Using the latter, (107) strengthens and, using the difference analog of the Gronwall Lemma, it is deduced that

$$\begin{array}{c}\hfill {\parallel Y^{j+1}\parallel }^2+{\parallel Y_{\overline{x}}^{j+1}\parallel }^2+\sum _{j=0}^{m-1}{\left(Y_N^{j+1}\right)}^2\Delta t\le C_1\end{array}$$

(111)

where

$$\begin{array}{c}\hfill C_1=C_0\ast \left(\sum _{j=0}^{m-1}{\left(f^{j+1}\right)}^2\Delta t+{\parallel W_o\parallel }^2+{\parallel W_{o\overline{x}}\parallel }^2\right).\end{array}$$

(112)

Assuming that $0\le A_0\le A\le \infty$, that is, a limited non-zero value and multiplying the first equation of system (102) by $Y_{i\overline{t}}^{j+1}\Delta t\Delta x$ and sum over i from 1 to $N-1$, over j from 0 to the arbitrary J. Afterwards, applying the formula for summing by parts over variable i the following equality holds

$$\begin{array}{c}\hfill \begin{array}{c}\hfill \sum _{j=0}^J{\parallel Y_{\overline{t}}^{j+1}\parallel }^2\Delta t+\sum _{i=1}^N\sum _{j=0}^{J}D\left(Y_{i-1}^j\right)Y_{i\overline{x}}^{j+1}{Y}_{i\overline{x}\overline{t}}^{j+1}\Delta t\Delta x+\\ \hfill +A\sum _{j=0}^J{\parallel Y_{\overline{x}\overline{t}}^{j+1}\parallel }^2\Delta t=\sum _{j=0}^{m-1}{f}^{j+1}{Y}_{N\overline{x}}^{j+1}\Delta t\le \\ \hfill \le {\displaystyle \frac{1}{2\epsilon }}\sum _{j=0}^J{\left(f^{i+1}\right)}^2\Delta t+{\displaystyle \frac{\epsilon }{2}}\sum _{j=0}^J{\left(Y_{N\overline{x}}^{j+1}\right)}^2\Delta t\end{array}\end{array}$$

(113)

from equality

$$\begin{array}{c}\hfill \sum _{i=1}^N{Y}_i^{j+1}\Delta x=\sum _{i=1}^{N-1}\overline{W_0}\left(x_i\right)\Delta x+\sum _{j=0}^{m-1}{f}^{j+1}\Delta t=K\end{array}$$

(114)

it follows that there is a bounded $Y_i^{j+1}$. Without loss of generality, it is assumed that $Y_0^{j+1}$ is bounded.
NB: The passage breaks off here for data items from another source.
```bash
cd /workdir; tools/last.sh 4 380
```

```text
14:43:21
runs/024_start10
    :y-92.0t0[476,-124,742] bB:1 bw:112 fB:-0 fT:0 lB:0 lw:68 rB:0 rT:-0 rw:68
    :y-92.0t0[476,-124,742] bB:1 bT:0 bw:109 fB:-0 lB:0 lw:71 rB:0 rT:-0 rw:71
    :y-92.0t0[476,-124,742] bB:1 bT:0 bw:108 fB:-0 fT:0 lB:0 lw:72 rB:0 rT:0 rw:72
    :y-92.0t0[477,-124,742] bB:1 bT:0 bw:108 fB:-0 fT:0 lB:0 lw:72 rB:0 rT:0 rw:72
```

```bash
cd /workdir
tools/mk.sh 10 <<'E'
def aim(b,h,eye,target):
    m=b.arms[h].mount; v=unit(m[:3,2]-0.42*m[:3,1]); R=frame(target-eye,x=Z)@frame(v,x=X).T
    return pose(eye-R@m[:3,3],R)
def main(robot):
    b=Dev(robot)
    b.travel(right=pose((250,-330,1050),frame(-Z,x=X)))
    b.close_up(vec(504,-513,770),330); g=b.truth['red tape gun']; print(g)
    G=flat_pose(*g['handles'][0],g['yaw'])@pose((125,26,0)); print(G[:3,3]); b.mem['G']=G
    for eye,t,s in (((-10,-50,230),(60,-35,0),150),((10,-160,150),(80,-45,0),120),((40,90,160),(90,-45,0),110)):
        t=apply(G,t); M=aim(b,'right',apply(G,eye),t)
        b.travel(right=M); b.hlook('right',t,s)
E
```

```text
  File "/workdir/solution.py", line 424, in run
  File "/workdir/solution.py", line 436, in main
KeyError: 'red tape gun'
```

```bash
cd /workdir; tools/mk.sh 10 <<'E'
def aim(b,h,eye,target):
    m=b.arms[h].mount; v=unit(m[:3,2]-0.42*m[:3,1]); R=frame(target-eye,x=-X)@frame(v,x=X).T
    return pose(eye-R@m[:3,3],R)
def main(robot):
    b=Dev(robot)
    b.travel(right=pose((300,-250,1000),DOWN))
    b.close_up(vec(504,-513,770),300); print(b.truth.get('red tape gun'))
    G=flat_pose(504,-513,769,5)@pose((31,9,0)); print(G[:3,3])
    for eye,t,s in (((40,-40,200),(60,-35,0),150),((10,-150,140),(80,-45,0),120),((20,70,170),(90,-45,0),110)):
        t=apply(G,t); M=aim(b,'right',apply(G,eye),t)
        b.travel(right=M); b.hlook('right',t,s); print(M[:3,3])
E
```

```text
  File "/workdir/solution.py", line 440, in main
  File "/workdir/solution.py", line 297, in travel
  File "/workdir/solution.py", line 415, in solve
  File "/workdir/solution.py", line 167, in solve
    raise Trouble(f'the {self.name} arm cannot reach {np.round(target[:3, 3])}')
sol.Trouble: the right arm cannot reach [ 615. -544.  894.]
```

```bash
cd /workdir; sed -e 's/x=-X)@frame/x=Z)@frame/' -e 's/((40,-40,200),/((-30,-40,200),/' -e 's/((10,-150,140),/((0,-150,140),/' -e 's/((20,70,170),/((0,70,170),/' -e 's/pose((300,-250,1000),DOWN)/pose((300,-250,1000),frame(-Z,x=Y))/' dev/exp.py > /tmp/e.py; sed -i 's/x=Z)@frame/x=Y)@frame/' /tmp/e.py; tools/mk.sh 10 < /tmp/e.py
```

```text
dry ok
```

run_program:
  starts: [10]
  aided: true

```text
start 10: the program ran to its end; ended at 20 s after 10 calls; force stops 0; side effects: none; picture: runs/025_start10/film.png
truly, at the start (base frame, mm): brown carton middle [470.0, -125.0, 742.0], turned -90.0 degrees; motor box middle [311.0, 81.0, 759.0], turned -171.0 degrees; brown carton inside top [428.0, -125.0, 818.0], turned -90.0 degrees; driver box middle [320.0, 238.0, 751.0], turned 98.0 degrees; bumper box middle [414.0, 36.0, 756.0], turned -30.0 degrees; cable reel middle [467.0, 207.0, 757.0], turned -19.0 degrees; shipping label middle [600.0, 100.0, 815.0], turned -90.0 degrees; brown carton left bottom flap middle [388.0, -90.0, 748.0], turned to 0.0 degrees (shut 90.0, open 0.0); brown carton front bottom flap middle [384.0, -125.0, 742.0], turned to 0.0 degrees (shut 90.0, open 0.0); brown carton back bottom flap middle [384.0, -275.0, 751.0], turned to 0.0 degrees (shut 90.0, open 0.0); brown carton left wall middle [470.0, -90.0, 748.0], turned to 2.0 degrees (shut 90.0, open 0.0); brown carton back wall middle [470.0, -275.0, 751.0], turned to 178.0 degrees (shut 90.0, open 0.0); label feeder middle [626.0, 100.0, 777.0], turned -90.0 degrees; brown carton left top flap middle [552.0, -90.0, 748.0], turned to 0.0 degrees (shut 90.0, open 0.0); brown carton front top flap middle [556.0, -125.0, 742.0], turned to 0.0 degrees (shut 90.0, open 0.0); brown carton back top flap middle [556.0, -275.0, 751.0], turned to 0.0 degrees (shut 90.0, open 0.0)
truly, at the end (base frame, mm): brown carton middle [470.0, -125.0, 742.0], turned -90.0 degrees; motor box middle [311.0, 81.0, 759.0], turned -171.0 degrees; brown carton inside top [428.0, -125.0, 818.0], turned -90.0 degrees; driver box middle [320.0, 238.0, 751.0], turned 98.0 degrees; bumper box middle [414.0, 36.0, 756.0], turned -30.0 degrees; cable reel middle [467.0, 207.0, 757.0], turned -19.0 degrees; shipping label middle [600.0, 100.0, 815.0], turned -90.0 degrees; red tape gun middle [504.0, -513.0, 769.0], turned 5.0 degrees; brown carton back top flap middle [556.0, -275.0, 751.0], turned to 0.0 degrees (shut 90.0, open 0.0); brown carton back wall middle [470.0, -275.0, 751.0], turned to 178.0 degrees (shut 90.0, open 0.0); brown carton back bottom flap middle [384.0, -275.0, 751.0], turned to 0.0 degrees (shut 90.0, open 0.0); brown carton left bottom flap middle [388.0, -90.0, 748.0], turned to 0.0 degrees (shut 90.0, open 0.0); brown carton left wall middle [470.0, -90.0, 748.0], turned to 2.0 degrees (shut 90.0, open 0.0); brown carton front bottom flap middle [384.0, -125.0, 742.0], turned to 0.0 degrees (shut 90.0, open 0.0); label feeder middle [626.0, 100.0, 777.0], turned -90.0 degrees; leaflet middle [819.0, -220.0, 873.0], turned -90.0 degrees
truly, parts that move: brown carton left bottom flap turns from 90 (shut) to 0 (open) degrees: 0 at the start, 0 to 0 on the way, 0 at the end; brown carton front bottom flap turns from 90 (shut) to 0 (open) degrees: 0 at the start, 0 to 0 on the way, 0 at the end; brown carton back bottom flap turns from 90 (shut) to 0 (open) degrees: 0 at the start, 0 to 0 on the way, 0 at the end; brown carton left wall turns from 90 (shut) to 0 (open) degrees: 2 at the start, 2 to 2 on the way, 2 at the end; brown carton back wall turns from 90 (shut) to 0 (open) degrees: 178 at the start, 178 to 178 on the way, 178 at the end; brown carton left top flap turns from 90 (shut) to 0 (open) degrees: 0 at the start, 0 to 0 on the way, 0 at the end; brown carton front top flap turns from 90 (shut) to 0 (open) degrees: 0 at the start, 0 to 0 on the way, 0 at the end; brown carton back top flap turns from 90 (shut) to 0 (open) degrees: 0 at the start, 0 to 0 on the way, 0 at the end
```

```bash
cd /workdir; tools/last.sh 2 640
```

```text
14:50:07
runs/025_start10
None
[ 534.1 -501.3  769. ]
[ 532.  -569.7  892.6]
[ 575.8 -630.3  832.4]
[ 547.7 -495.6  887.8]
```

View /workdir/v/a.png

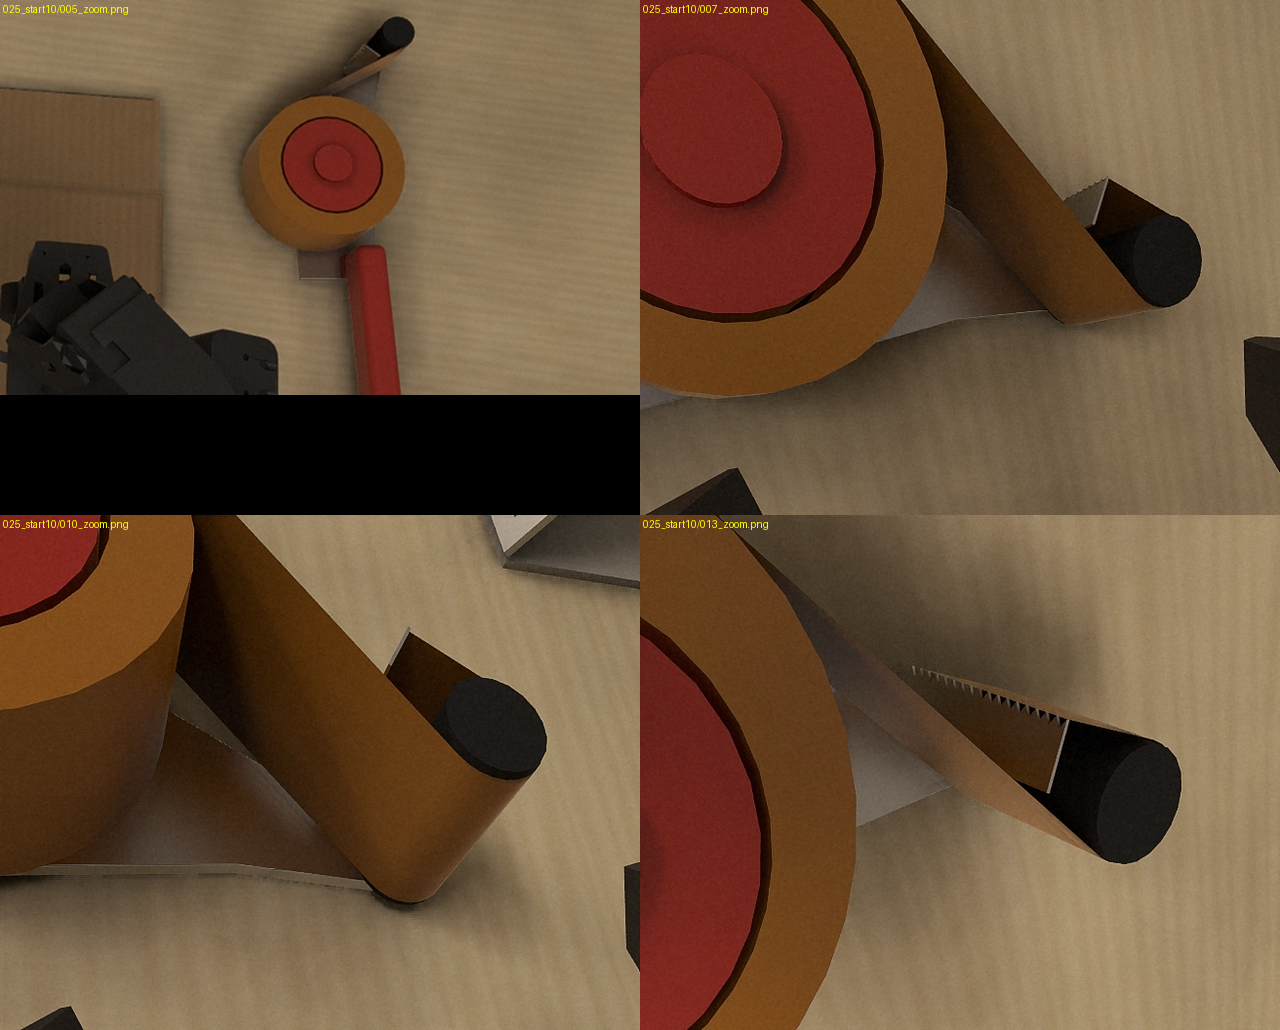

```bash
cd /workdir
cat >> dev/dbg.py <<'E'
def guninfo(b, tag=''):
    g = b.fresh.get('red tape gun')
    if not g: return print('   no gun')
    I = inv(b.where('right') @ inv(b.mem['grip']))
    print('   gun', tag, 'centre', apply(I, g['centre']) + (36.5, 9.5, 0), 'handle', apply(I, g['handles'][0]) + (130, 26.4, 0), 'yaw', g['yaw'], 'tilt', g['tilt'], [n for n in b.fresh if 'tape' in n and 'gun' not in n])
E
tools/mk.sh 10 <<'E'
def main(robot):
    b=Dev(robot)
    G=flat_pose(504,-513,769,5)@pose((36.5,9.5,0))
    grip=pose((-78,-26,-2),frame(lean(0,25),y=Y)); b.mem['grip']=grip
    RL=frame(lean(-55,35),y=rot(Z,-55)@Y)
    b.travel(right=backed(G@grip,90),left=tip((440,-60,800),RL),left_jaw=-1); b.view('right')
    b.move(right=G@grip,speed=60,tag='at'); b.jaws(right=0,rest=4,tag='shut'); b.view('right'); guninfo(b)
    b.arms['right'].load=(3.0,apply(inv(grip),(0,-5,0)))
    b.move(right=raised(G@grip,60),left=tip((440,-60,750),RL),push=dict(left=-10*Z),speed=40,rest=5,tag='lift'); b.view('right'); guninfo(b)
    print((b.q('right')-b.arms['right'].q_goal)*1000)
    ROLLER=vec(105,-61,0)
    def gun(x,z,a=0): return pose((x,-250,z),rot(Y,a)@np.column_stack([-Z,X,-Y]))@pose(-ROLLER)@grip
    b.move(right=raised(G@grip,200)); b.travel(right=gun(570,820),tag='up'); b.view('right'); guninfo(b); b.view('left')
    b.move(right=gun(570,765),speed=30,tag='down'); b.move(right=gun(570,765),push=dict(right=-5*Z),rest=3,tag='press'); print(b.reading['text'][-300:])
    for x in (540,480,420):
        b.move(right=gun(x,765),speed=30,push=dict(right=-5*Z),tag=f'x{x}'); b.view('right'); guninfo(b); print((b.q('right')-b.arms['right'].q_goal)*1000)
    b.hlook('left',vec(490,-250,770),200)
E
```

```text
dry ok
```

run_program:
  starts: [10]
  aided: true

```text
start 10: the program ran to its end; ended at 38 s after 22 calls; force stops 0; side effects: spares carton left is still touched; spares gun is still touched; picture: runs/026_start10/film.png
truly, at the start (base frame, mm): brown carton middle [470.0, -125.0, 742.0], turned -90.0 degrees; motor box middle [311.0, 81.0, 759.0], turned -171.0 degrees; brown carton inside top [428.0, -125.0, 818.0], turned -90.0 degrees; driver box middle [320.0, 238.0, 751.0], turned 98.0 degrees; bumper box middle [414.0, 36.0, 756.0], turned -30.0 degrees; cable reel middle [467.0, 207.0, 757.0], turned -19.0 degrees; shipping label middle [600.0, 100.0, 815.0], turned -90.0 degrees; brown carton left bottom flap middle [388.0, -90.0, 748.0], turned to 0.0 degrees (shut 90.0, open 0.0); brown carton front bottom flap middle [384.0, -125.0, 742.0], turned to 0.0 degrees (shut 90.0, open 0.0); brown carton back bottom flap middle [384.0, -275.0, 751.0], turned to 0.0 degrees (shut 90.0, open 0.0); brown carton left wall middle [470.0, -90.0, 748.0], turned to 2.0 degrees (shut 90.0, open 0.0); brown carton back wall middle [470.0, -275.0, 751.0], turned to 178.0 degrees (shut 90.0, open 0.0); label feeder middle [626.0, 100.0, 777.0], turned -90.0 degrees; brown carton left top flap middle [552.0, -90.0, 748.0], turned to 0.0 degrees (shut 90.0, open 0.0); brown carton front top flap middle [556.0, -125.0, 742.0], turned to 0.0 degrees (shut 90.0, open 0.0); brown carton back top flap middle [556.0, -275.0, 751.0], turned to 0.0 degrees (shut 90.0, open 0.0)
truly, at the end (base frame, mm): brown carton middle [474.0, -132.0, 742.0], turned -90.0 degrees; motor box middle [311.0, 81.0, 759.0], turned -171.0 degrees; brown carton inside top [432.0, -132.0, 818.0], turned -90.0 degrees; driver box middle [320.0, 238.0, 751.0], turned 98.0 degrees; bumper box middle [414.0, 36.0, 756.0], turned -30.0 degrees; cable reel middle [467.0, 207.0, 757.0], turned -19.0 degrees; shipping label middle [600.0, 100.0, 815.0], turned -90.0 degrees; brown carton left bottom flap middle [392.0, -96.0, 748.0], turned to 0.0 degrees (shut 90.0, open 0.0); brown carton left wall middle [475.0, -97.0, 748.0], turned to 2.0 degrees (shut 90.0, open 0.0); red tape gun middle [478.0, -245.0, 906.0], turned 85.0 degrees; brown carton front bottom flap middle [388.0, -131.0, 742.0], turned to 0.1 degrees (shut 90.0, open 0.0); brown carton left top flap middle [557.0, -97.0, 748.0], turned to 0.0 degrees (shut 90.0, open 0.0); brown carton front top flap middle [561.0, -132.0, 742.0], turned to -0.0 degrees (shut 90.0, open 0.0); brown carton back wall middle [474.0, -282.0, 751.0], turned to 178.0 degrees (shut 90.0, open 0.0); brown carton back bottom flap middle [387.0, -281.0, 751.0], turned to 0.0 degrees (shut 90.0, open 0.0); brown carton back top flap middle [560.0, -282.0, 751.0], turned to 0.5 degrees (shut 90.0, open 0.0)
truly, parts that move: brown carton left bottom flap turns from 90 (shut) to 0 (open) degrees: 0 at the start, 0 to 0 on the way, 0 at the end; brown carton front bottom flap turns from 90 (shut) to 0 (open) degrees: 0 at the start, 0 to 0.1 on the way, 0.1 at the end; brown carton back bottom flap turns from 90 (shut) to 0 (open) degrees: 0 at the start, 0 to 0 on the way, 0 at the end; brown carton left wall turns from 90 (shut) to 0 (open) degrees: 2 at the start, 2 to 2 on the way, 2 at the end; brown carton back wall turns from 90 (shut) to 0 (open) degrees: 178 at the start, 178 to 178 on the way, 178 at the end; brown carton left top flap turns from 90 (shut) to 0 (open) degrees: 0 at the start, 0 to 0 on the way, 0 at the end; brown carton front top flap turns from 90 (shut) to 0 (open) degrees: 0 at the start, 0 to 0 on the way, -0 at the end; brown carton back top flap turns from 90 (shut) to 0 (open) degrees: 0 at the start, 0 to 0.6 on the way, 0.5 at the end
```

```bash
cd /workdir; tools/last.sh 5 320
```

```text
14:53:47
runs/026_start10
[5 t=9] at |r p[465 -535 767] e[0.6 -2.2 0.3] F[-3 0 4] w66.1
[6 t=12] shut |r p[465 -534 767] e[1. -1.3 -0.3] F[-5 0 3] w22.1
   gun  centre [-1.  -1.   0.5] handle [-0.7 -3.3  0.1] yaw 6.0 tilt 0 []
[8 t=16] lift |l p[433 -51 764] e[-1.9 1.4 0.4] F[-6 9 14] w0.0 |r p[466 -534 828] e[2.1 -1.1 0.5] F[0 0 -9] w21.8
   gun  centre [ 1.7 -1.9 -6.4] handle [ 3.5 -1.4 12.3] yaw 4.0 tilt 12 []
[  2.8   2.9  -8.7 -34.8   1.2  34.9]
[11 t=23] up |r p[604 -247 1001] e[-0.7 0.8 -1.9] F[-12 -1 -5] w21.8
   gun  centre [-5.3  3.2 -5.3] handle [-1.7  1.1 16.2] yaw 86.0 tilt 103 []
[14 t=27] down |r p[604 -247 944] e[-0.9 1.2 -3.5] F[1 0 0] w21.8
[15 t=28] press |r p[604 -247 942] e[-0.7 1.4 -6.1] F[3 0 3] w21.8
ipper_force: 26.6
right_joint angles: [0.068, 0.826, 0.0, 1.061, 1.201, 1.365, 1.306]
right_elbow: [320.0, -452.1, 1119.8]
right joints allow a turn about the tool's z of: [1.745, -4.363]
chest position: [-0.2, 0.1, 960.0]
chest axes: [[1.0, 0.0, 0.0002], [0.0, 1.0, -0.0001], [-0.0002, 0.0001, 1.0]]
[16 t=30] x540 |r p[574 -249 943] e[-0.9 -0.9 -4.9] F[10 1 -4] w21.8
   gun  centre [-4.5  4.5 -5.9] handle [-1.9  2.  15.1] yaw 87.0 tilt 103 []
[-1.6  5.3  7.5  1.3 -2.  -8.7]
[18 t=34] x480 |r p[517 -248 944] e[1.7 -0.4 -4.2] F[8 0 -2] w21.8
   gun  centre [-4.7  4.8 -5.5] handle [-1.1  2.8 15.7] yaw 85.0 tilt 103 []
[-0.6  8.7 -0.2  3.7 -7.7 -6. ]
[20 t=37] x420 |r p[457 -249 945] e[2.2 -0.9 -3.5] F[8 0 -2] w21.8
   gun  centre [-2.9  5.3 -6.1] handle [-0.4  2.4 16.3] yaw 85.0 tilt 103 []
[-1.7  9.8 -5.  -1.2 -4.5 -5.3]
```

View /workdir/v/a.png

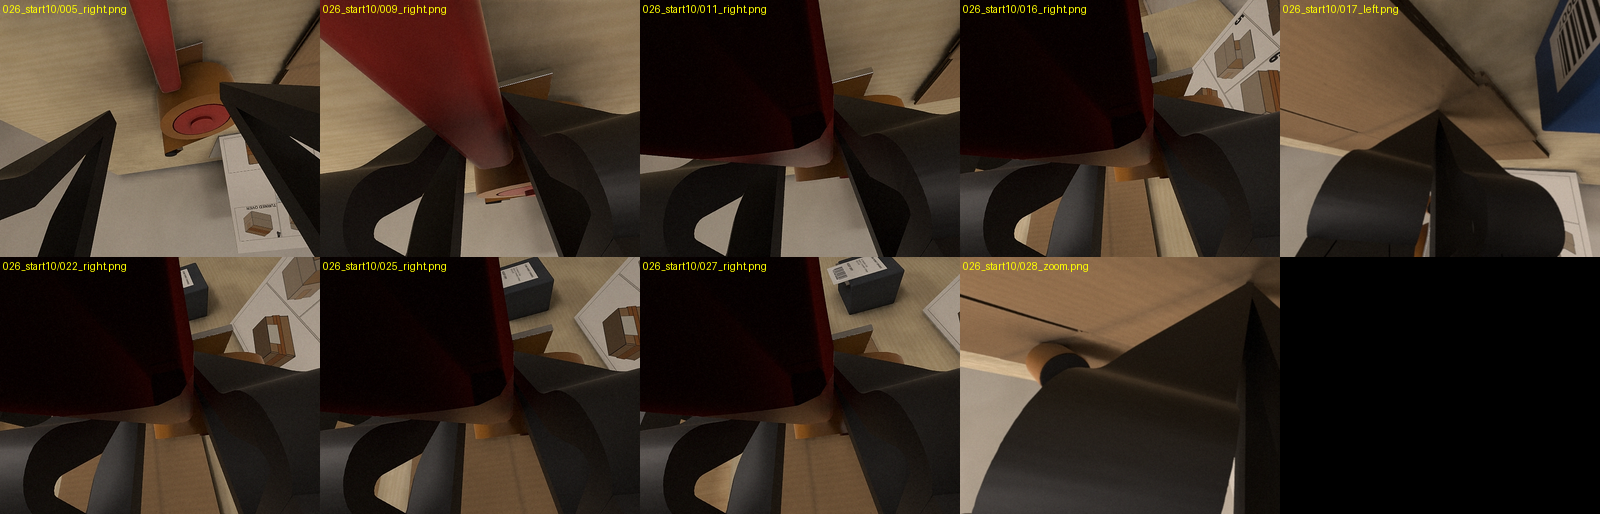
$$\begin{array}{c}\hfill Y_{N\overline{t}}^{j+1}=\sum _{i=1}^N{Y}_{\overline{ix}\overline{t}}^{j+1}\Delta t{Y}_0^{j+1}\end{array}$$

(115)

This implies the inequality

$$\begin{array}{c}\hfill \sum _{j=0}^j{\left(Y_{N\overline{x}}^{j+1}\right)}^2\Delta t\le H\sum _{j=0}^J{\parallel Y_x\parallel }^2\Delta t\end{array}$$

(116)

Choosing $\epsilon$ from the condition

$$\begin{array}{c}\hfill A-\epsilon H>{\displaystyle \frac{A}{2}}\end{array}$$

(117)

display the second estimate

$$\begin{array}{c}\hfill \sum _{j=0}^J\sum _{i=0}^{N}D\left(Y_i^j\right)Y_{i\overline{x}}^{j+1}{Y}_{i\overline{x}t}^{j+1}\Delta t\Delta x+\sum _j\left({\parallel Y_{\overline{t}}^{j+1}\parallel }^2+{\parallel Y_{\overline{x}\overline{t}}^{j+1}\parallel }^2\right)\Delta t\le {\displaystyle \frac{H}{A}}\sum _{j=0}^{m-1}{\left(f^{j+1}\right)}^2\Delta t\end{array}$$

(118)

Lemma 1.

From estimate (111) it follows that

$$\begin{array}{c}\hfill \underset{i}{max}\underset{j}{max}\left|Y_i^{j+1}\right|<C_3<\infty \end{array}$$

(119)

Proof. 

Consider the identity

$$\begin{array}{c}\hfill \left|Y_i^{j+1}\right|\le \parallel Y_{\overline{x}}^{j+1}\parallel \sqrt{i\Delta x}\end{array}$$

(120)

The last inequality implies the statement of Lemma 1.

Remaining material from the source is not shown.